Plus I now have a one-year-old and a 2.5 hour round-trip commute, so a lot of my time is accounted for these days. More evidence of the necessity of a deployment process not dependent on anyone in particular.

honkskillet commented 9 years ago

I would love for @DaftMonk to chime in on this issue.

ericmdantas commented 9 years ago

@honkskillet he doesn't show up on github with contributions since november/2014, I don't think that's happening.

I'm starting to think that a fork would be great to make things keep going, since most PRs are stuck, issues with no answers, etc.

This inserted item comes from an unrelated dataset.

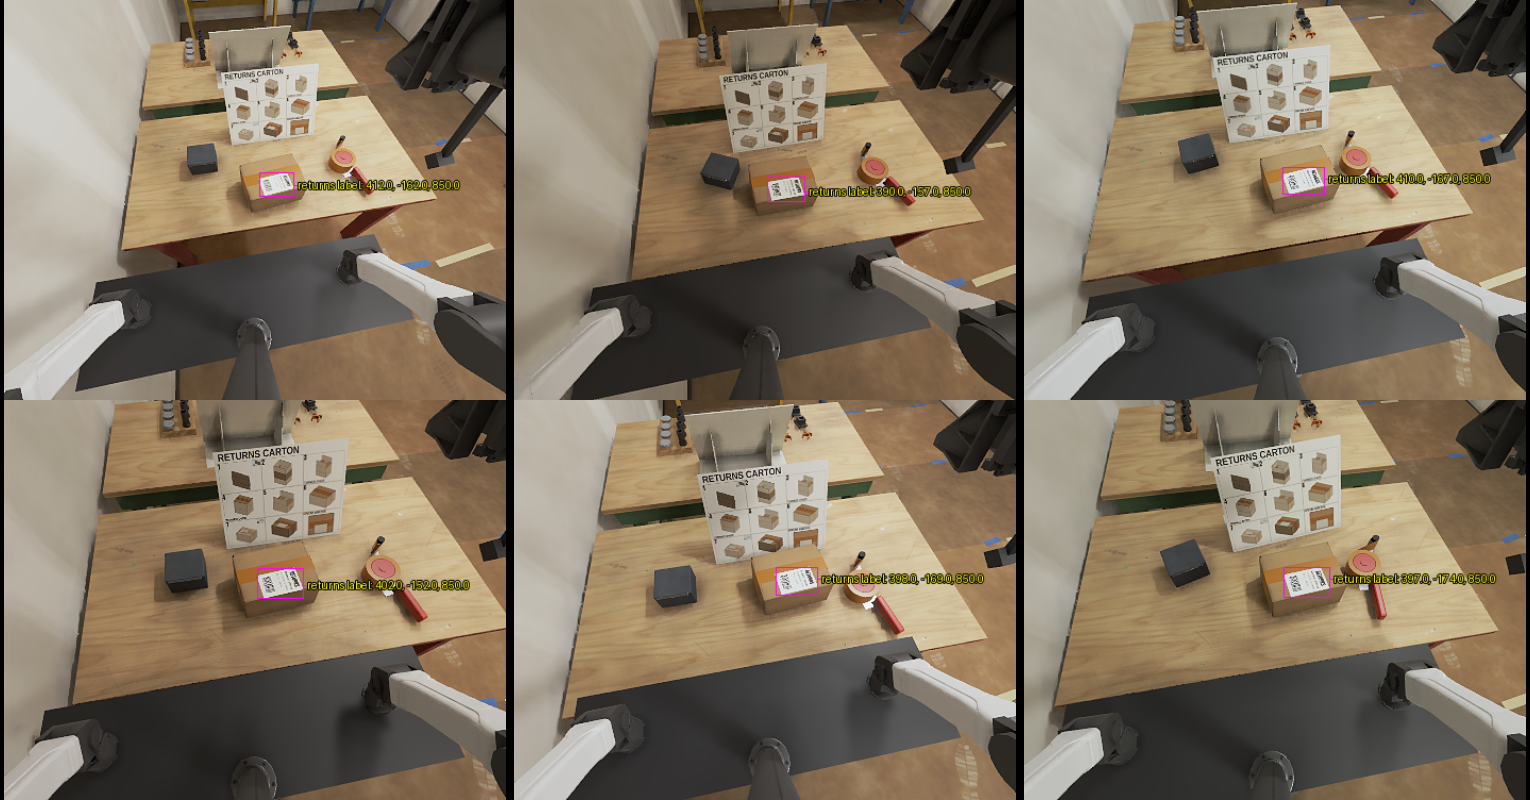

leonardoanalista commented 9 years ago

There are lots of people keen to contribute. I think we should fork it.

brandon-arnold commented 9 years ago

I'm for it. I have ideas about the focus of this generator, myself, to accommodate for java and .NET service layers. I think whoever forks should take ownership of the project. I would be glad to do this, but as I have a single pull request and not much activity here, I think there are other more qualified candidates to own the vision and direction.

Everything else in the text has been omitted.